Microsoft scored brownie points with enterprise players by declaring in October that it wouldn't charge extra for dual-core chips, although analysts at the time pointed out that it didn't cost Microsoft much, since it didn't have many large enterprise customers who would use such technology.
Rizzo said that customers also told Microsoft that they didn't want to pay for passive failover servers. Thus, with SQL Server 2005, Microsoft won't require an additional license for a secondary server, as long as it's just used for passive failover. Microsoft is also offering discounted versions for ISVs for redistribution. Any edition can be shipped with volume discounts for partners.
Related to the news, Dell and Microsoft are announcing a new benchmark that tagged the Dell/SQL Server combination as the top database/platform for price/performance, breaking the previous $1.50 per-transaction barrier by delivering 28,000 transactions per minute at $1.40 per transaction.
Chris Alliegro, an analyst for Directions on Microsoft, in Redmond, Wash., said that Microsoft can't be beat when it comes to cost per transaction. "I think Microsoft is really stressing the point that SQL Server, from a cost-per-transaction standpoint, from any cost/competitive standpoint, looks very, very attractive compared to IBM or Oracle products.
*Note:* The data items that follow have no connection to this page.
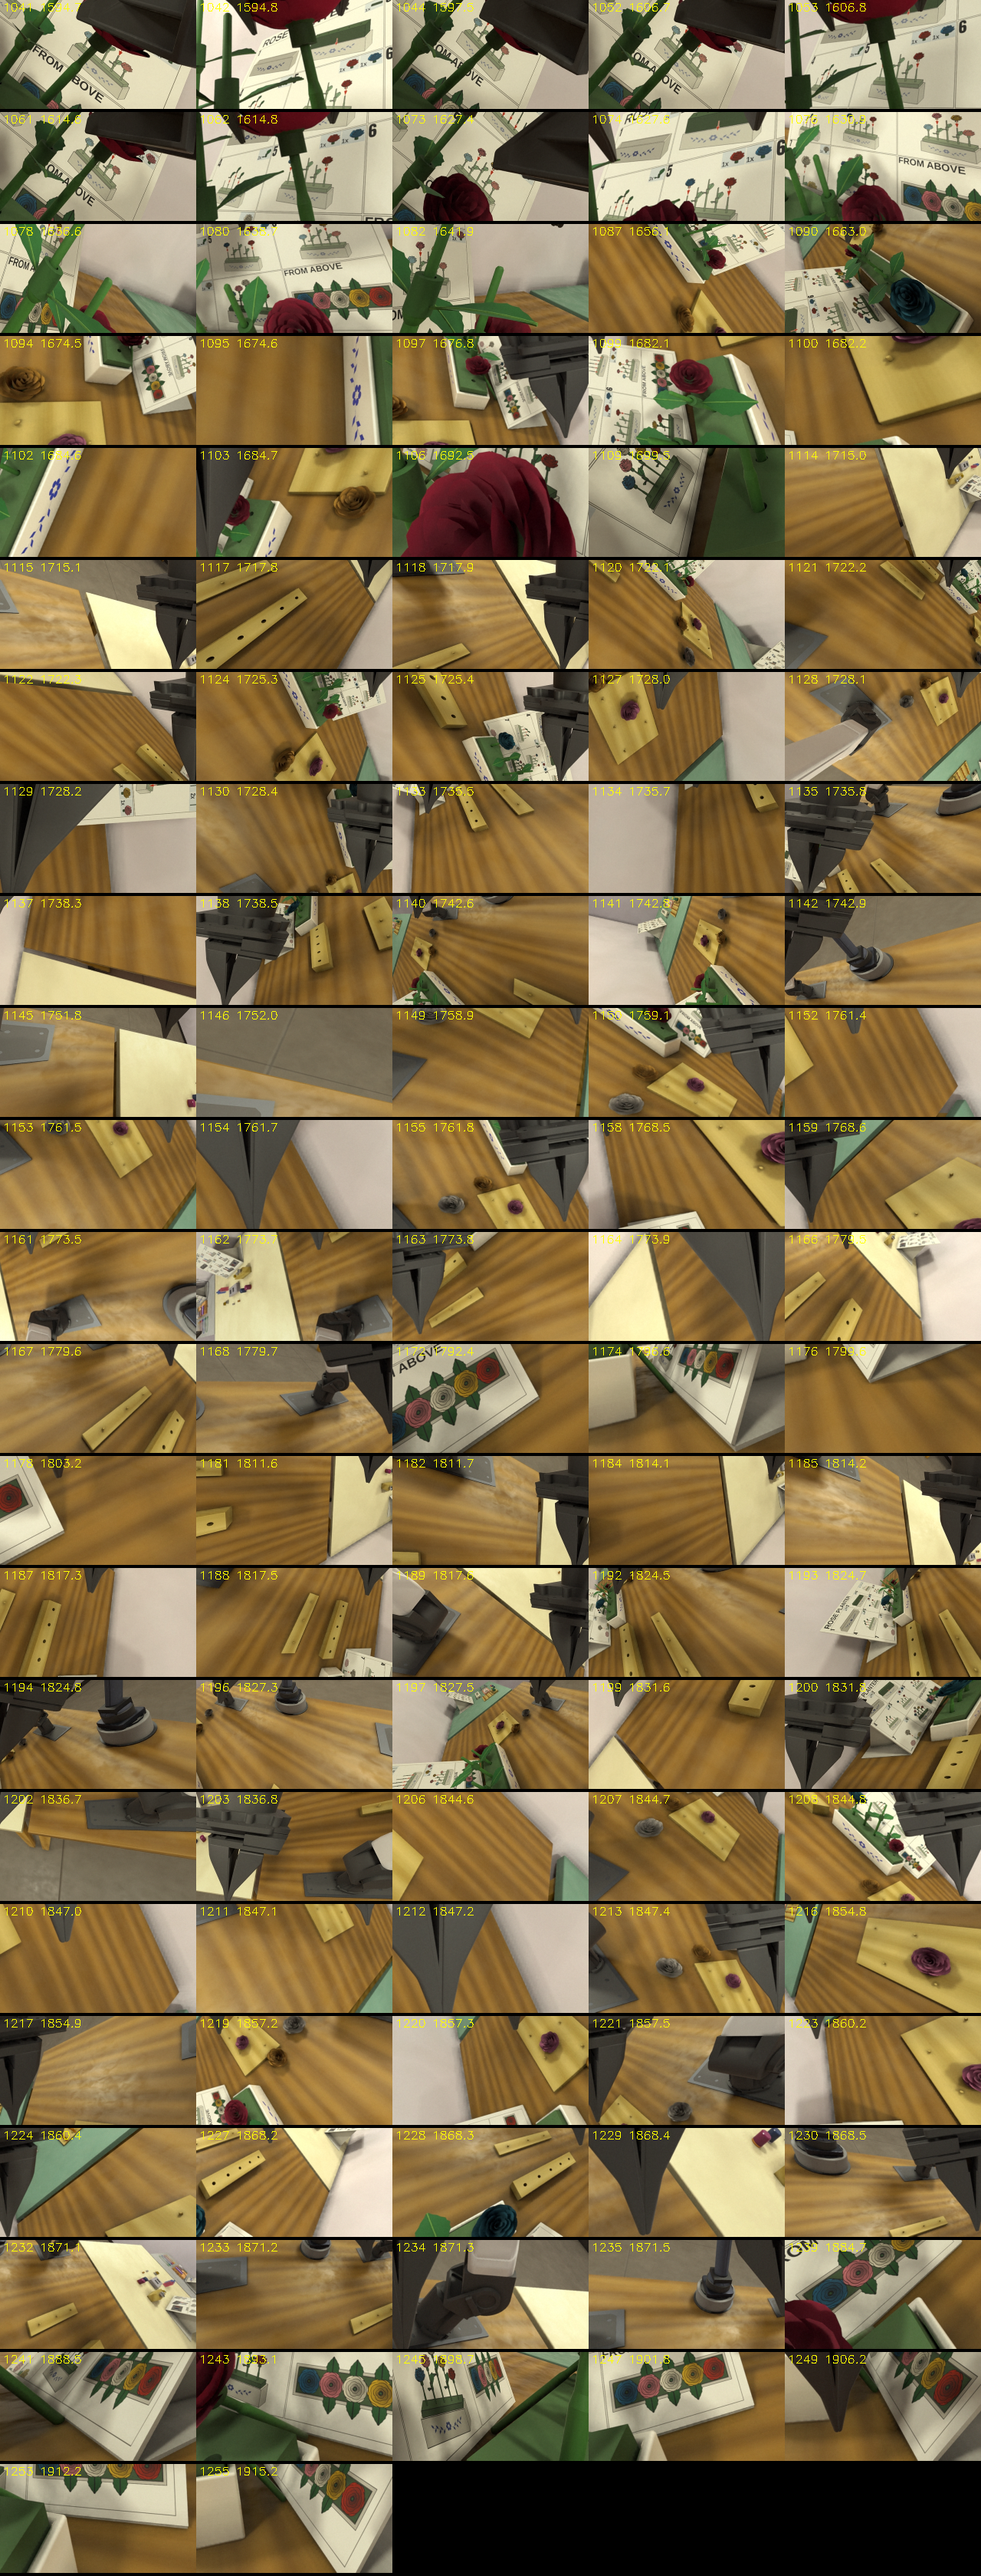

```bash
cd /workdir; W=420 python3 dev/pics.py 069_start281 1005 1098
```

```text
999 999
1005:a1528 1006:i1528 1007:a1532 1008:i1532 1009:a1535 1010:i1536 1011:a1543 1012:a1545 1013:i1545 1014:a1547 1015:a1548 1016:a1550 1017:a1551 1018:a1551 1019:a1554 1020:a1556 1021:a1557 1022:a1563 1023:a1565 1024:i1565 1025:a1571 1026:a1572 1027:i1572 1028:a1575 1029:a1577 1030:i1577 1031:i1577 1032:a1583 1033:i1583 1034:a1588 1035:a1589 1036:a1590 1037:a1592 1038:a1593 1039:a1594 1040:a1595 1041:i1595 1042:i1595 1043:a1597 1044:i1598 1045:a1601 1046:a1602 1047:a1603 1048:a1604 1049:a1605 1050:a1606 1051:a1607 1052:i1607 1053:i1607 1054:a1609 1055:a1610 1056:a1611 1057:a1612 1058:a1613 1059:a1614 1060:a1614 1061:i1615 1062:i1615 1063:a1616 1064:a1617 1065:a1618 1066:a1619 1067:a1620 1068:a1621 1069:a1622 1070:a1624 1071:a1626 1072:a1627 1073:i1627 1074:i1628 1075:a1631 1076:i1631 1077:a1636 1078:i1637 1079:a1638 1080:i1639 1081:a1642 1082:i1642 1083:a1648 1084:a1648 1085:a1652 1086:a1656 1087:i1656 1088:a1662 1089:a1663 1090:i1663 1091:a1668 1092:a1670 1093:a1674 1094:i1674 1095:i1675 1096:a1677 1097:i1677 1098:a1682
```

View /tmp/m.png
It's hard to identify feature areas where Microsoft is not at least on parity with those players. I think they've got a great story from a cost-competition standpoint."
Alliegro was also impressed with changes to the Workload Governor in MSDE. As it was, the Governor was limited to five concurrent workloads in the engine. When any queries over five came in, the server would be throttled.
It was confusing for customers, who thought it was throttled to five users or five connections, as opposed to five concurrent workloads. Rizzo claimed mea culpa, saying that Microsoft "didn't do a good job of figuring that one out."
The confusion will be eased in the Express Edition, which will just be limited to 1GB RAM and to a 4GB database size.
"Removing the throttling restriction, that kind of mysteriously degraded database performance after a certain amount of connections, so that's a good thing," Alliegro said. "They've also increased size: It's now 4GB, so it gives you more headroom before you have to think about moving up."